Several states (AZ, NM, OK) are throwing away perfectly good interstate highways! Driving along, I would see miles of concrete, scabbled down to the roadbed, with twisted masses of rebar piled up to go to the recycler. Now remember, concrete takes 30 years or more to reach its ultimate strength, so these roads were quite capable of handling the load, or if need be, patched to last many more years. Roads and highways are not things that have a short lifespan and quickly fall into disrepair. Some roads in Italy were originally laid by the Romans centuries ago, and succeeding generations may have widened and improved them, but they did not rip them down to the roadbed to do so. All I can conclude is that there is graft that needs to be spread, that highway contractors need to be doing something to bill the state for, so they come up with the bright idea of throwing away a highway so another can be built.

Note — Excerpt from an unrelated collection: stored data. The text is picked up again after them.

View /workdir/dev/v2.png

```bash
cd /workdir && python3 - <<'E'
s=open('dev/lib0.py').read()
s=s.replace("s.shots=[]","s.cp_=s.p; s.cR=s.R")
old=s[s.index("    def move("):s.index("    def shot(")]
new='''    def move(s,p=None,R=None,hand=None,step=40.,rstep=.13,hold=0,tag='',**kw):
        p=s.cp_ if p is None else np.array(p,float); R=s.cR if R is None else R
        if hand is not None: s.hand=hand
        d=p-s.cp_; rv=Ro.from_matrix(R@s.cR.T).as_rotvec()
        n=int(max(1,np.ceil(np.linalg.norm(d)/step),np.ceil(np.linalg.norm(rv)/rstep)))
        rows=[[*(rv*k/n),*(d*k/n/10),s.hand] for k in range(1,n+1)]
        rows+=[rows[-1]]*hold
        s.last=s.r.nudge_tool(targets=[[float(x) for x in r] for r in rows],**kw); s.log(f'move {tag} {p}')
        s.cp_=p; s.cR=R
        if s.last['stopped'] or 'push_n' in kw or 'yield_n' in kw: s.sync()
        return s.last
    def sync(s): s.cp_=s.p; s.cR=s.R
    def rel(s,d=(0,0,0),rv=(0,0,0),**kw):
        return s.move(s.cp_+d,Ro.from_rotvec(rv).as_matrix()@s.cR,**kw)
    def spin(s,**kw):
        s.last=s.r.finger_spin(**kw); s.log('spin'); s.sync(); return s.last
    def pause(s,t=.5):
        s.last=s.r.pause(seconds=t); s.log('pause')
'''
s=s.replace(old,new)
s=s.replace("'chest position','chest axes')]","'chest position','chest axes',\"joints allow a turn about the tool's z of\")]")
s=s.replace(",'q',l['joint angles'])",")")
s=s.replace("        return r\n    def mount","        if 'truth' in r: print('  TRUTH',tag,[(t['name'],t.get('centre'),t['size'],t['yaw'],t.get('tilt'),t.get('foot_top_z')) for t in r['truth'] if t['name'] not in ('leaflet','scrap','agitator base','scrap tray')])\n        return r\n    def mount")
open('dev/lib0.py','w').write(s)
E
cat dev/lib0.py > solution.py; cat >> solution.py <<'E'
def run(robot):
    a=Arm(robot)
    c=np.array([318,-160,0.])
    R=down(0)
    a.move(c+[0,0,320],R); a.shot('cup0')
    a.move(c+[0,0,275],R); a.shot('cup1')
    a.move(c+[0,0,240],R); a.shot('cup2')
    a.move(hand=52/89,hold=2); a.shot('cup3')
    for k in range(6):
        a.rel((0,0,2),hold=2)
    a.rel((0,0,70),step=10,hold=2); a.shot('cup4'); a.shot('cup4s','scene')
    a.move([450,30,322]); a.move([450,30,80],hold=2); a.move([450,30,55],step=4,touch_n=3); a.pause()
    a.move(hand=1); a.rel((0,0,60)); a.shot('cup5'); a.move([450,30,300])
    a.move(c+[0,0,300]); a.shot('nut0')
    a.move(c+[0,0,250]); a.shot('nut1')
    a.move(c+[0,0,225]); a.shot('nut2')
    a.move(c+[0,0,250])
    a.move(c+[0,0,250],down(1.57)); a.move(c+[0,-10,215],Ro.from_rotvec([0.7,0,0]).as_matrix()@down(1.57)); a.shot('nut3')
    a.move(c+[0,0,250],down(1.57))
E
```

As for the state of the US and the USSR, it is difficult to tell the difference in some places. Towns that have seen better days in Texas, with a derelict warehouse next to some abandoned tracks and an abandoned factory, and people trying to eke out a living. Looks a lot like some of the towns in the Ukraine with derelict warehouses and abandoned factories and a train station that hasn't had any maintenance since 1991, and people trying to eke out a living. Except in the Ukraine, everyone has a vegetable garden, so they are a little more self-sufficient (mostly because they can't afford to buy nicely packaged stuff from global corporations, so they make do).

Republicans have sold the country lock, stock and barrel. I include that quasi-Republican Bill Clinton in the charge, for he gladly pushed through NAFTA for his corporate sponsors, and they exported all the jobs that they could to places with cheaper labor. But the jobs are not coming back. With the US pitted against the Ukraine, which country is going to get the investment capital, the one where the average price of a house is >$200,000, or the one where the average worker makes $200 per month?

America still has a LONG way to fall. At least in the Ukraine, they may not have much, and because of it, they can't fall too much further.